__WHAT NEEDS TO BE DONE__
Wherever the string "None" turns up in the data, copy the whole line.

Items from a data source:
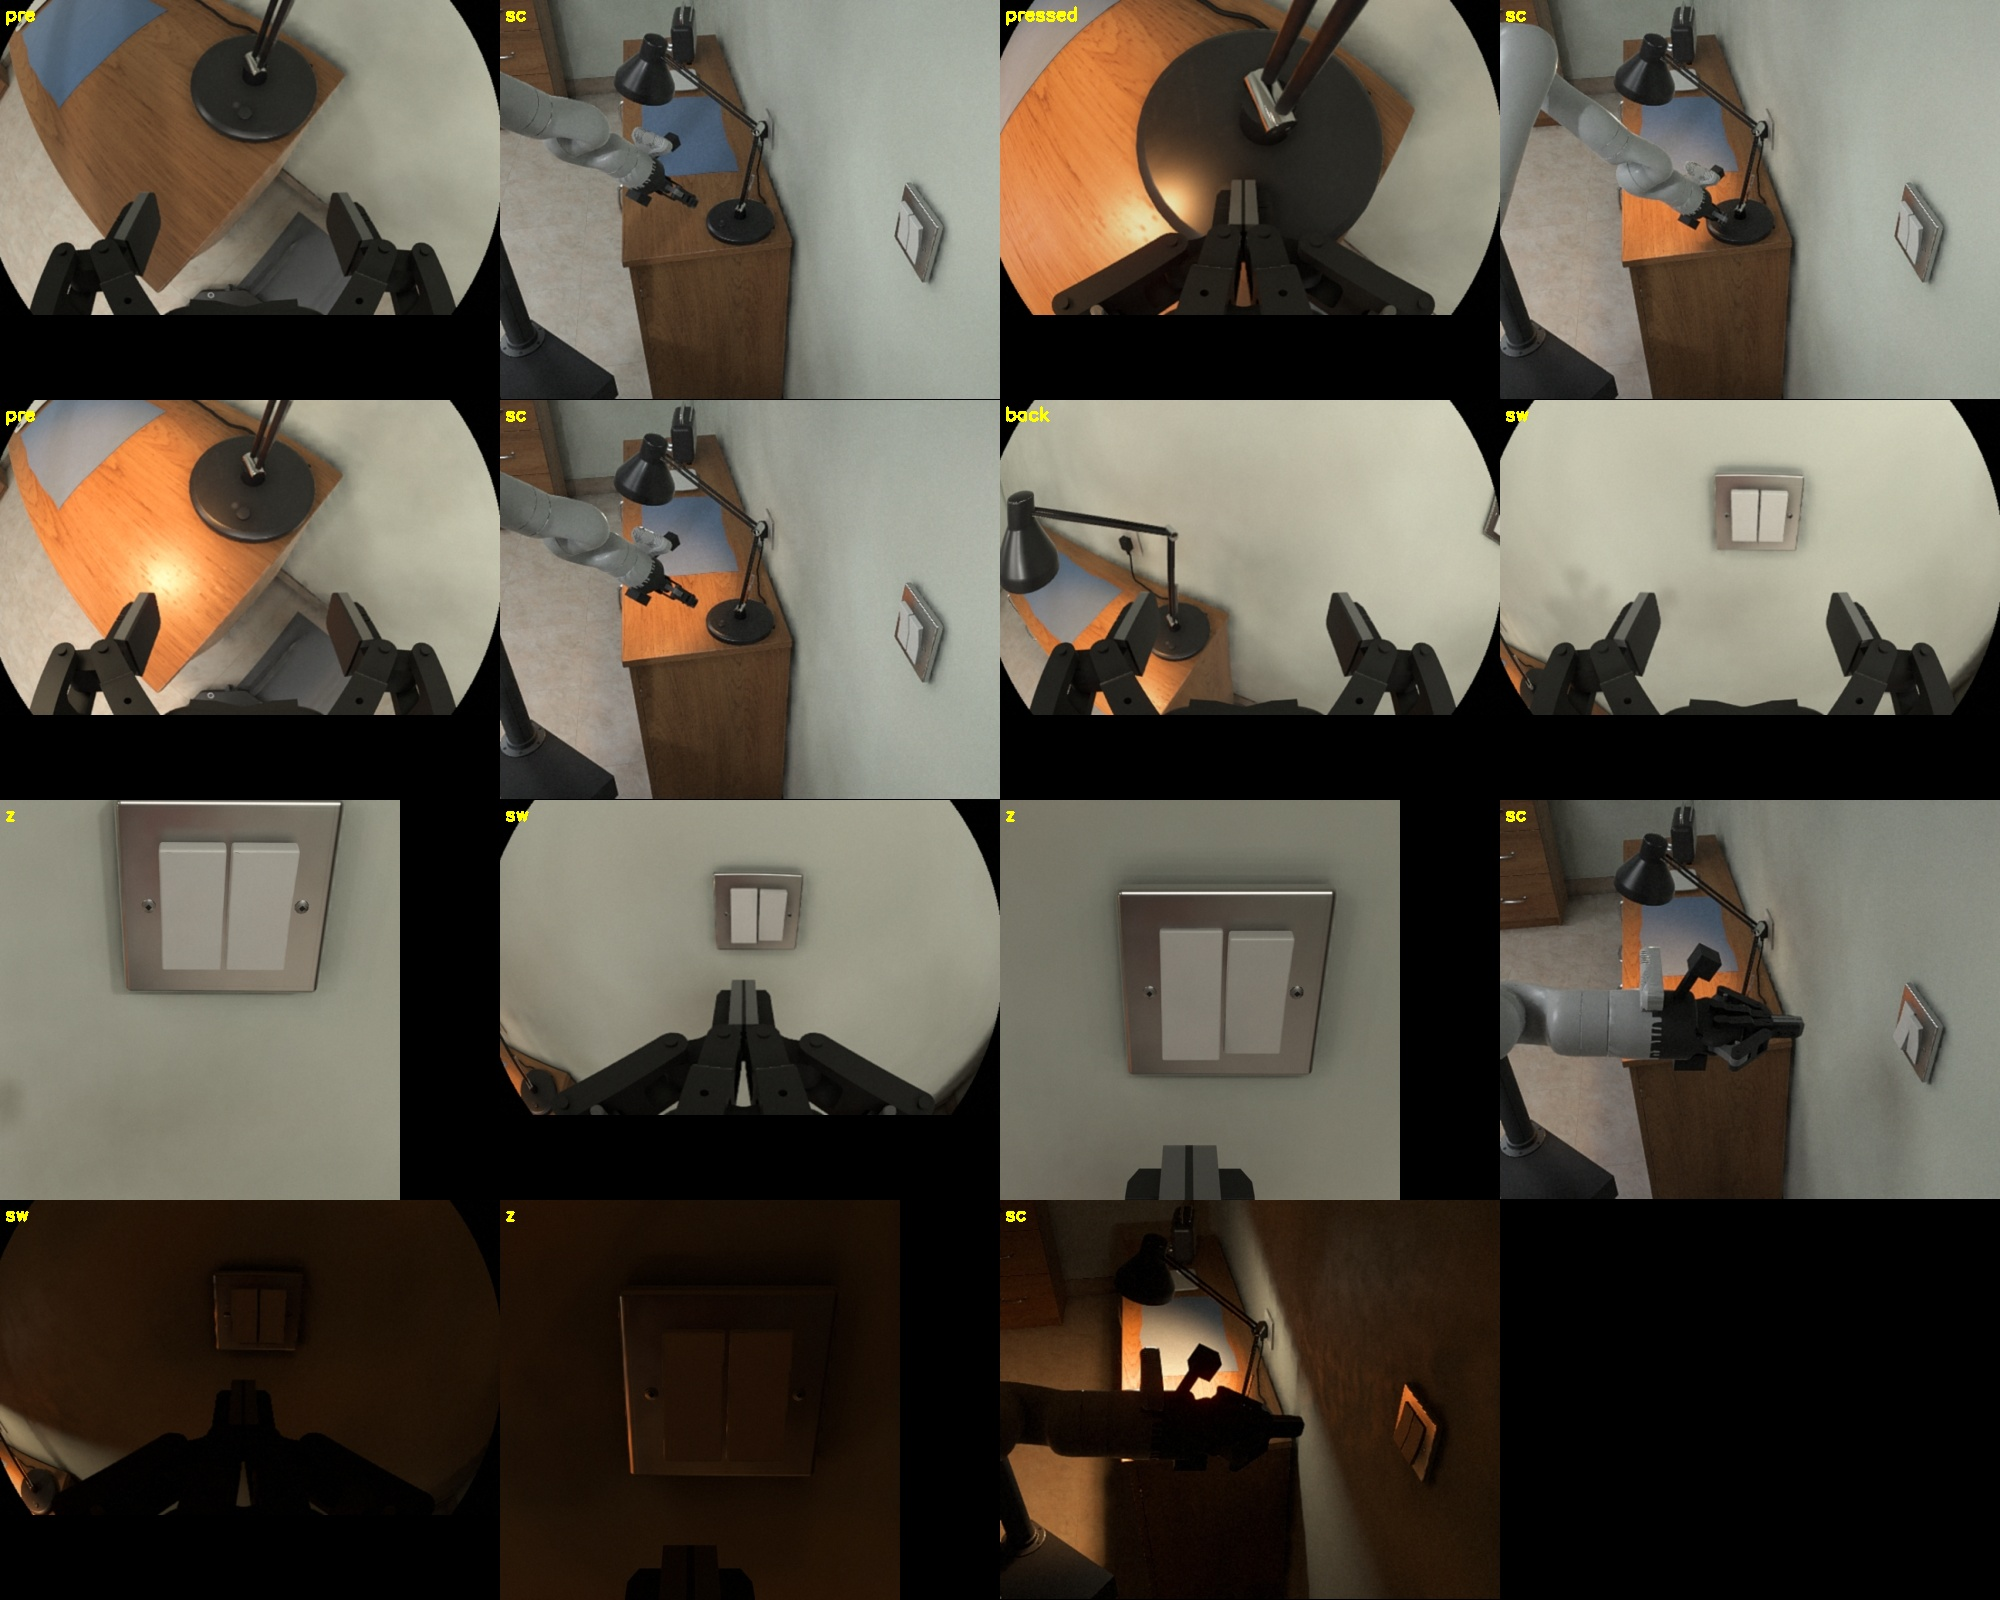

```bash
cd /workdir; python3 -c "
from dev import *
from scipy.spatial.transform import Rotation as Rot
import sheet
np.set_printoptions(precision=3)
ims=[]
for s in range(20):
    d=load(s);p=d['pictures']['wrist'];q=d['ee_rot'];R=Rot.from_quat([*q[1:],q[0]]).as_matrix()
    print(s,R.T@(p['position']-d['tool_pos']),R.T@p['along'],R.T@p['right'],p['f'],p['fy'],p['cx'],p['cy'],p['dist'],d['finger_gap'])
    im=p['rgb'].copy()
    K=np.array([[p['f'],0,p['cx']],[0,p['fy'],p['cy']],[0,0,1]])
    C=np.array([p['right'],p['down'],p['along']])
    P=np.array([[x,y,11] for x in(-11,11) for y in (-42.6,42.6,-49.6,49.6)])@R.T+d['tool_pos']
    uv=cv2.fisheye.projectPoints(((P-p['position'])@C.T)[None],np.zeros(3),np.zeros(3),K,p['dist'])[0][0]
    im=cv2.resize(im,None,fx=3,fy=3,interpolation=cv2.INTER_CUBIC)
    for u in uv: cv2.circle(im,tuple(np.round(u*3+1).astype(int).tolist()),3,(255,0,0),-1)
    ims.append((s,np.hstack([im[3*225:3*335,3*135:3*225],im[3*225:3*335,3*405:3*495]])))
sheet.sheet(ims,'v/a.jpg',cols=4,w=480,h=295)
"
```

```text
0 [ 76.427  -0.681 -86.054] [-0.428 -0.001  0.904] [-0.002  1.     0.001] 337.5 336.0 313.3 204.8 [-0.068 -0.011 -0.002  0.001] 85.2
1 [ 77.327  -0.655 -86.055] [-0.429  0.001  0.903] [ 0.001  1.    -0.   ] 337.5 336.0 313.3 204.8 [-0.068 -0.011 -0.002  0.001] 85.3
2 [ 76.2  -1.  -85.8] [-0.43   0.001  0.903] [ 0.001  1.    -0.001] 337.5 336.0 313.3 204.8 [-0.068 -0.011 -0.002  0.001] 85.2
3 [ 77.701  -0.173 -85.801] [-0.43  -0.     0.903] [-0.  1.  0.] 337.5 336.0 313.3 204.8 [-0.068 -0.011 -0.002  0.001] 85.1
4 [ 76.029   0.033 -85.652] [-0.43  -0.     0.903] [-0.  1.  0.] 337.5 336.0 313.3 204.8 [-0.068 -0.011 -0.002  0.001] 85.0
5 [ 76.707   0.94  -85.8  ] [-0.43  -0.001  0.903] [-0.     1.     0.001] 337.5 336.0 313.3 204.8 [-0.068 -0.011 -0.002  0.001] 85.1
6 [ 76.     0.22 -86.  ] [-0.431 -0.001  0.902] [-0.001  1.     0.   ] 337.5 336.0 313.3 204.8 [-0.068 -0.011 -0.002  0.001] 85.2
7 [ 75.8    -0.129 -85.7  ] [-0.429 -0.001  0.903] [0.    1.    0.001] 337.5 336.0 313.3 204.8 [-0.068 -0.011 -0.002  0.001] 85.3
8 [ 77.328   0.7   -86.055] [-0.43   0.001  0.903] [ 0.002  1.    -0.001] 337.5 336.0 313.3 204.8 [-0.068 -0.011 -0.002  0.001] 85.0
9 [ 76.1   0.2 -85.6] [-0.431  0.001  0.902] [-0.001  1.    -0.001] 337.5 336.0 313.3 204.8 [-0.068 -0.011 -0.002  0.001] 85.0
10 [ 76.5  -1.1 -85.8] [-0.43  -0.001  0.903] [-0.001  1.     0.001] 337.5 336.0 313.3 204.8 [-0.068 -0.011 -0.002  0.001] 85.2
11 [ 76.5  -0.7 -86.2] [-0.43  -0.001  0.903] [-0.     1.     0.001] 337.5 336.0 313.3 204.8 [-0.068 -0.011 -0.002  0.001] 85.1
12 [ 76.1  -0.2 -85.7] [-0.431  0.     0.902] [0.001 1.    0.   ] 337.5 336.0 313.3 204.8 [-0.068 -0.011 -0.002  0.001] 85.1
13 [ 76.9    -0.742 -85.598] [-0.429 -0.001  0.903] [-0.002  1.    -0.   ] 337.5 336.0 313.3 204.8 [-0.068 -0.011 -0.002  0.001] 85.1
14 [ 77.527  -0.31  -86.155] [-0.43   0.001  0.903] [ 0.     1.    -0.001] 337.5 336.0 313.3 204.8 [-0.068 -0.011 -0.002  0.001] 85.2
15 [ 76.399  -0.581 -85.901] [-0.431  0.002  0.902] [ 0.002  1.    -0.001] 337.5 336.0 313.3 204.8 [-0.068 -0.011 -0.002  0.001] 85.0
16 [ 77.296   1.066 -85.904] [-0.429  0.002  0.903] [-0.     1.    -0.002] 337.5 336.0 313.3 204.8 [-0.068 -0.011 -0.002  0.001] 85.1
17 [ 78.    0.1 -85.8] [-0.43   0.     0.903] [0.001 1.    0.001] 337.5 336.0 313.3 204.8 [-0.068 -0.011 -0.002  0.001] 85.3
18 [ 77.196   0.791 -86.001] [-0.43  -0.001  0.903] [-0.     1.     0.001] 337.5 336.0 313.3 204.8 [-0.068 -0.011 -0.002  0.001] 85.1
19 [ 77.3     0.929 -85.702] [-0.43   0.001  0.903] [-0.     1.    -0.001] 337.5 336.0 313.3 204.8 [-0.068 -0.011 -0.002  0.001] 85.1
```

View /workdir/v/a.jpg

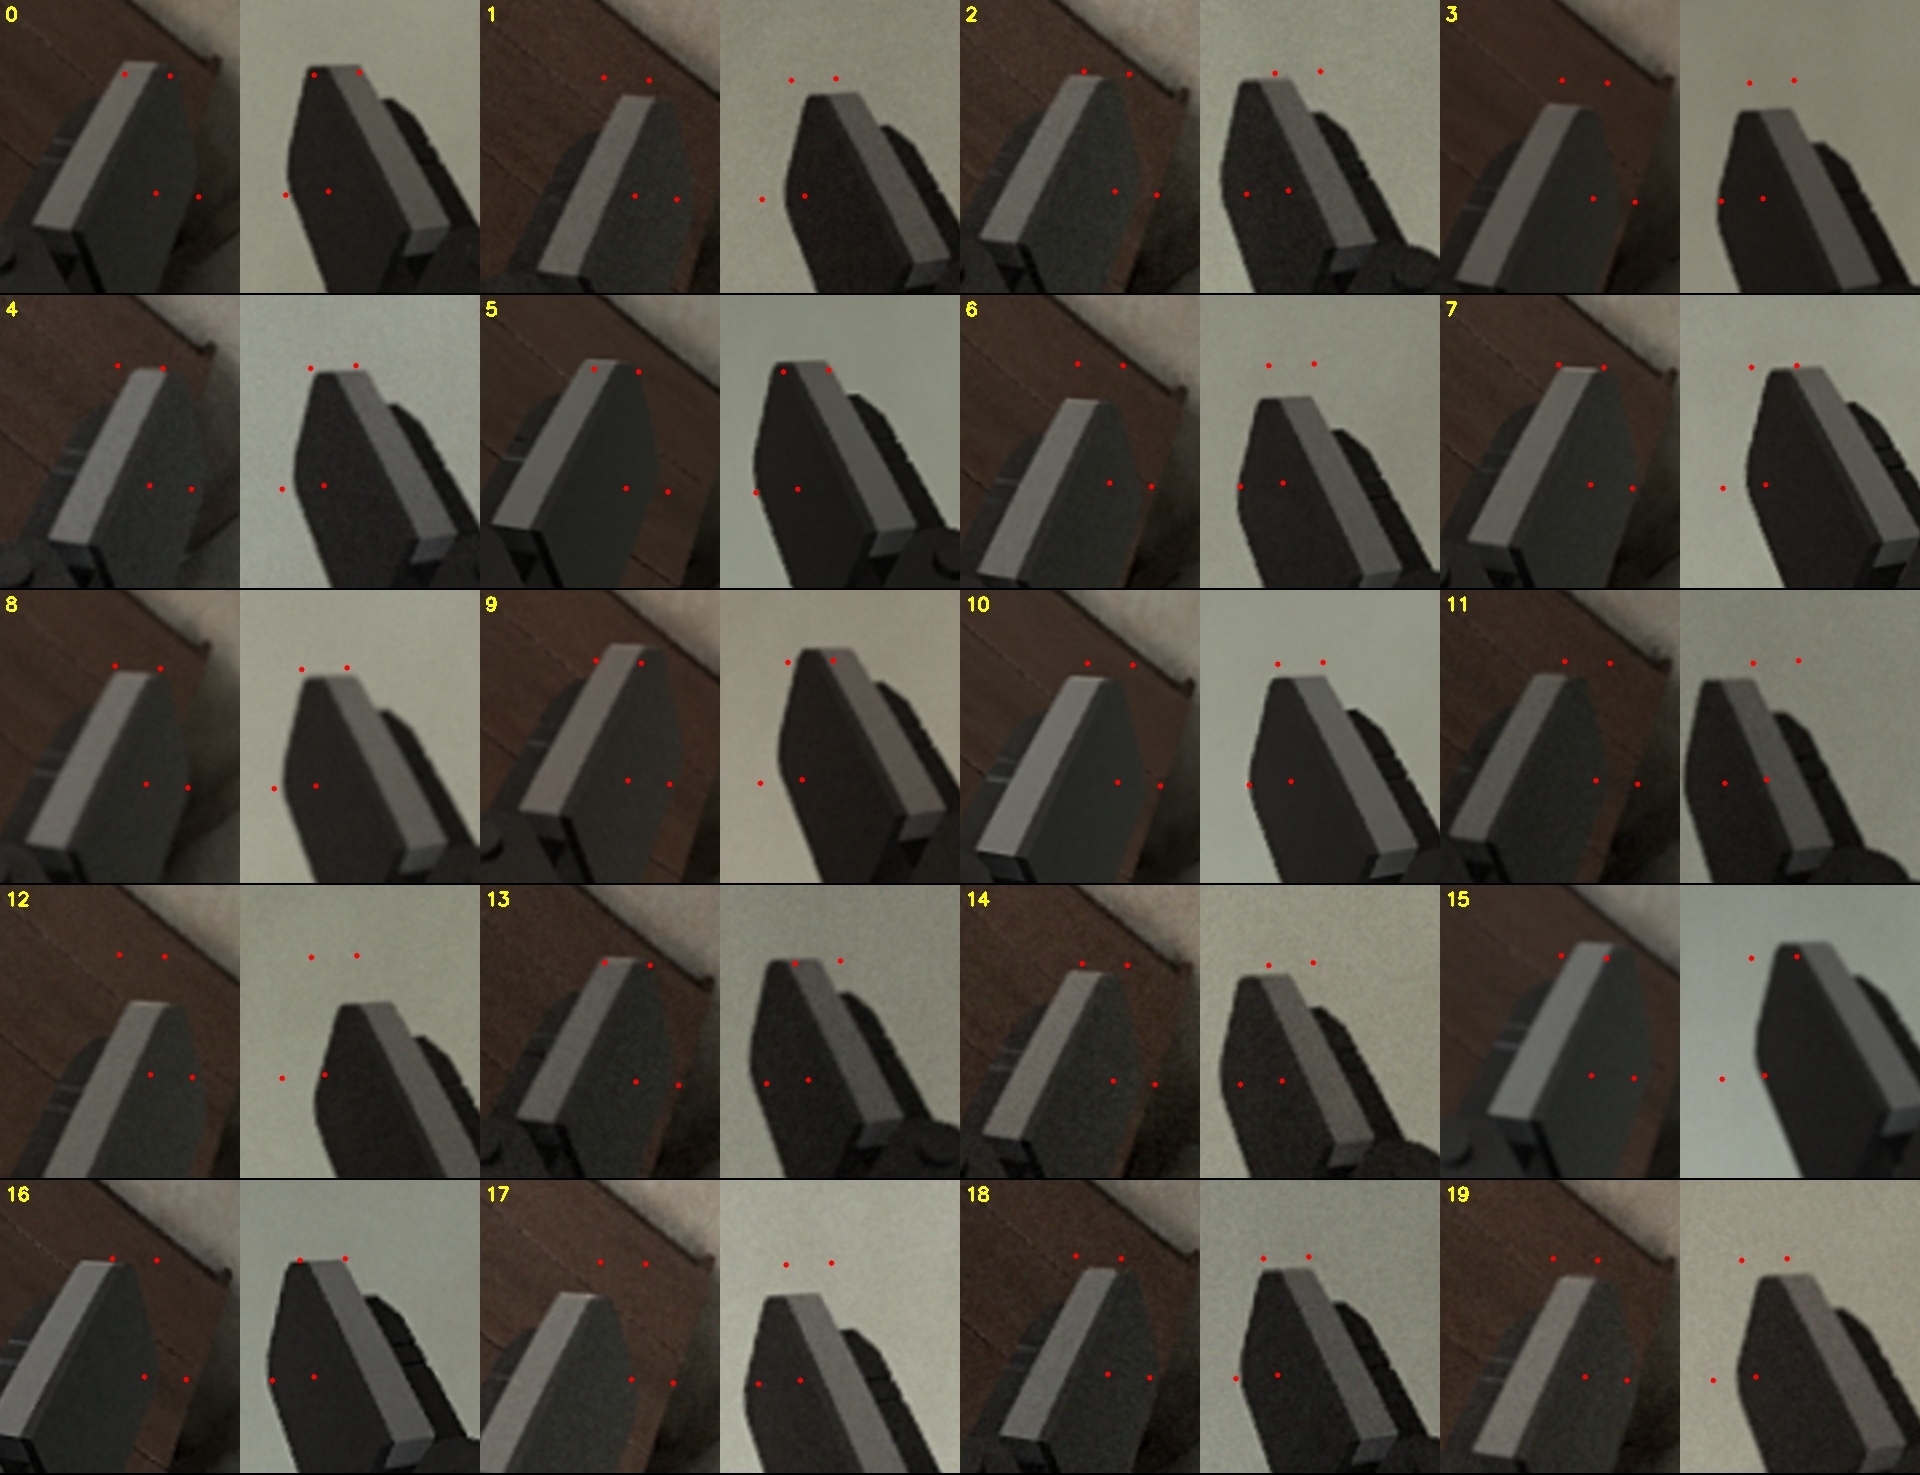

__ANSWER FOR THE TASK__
    uv=cv2.fisheye.projectPoints(((P-p['position'])@C.T)[None],np.zeros(3),np.zeros(3),K,p['dist'])[0][0]
    im=cv2.resize(im,None,fx=3,fy=3,interpolation=cv2.INTER_CUBIC)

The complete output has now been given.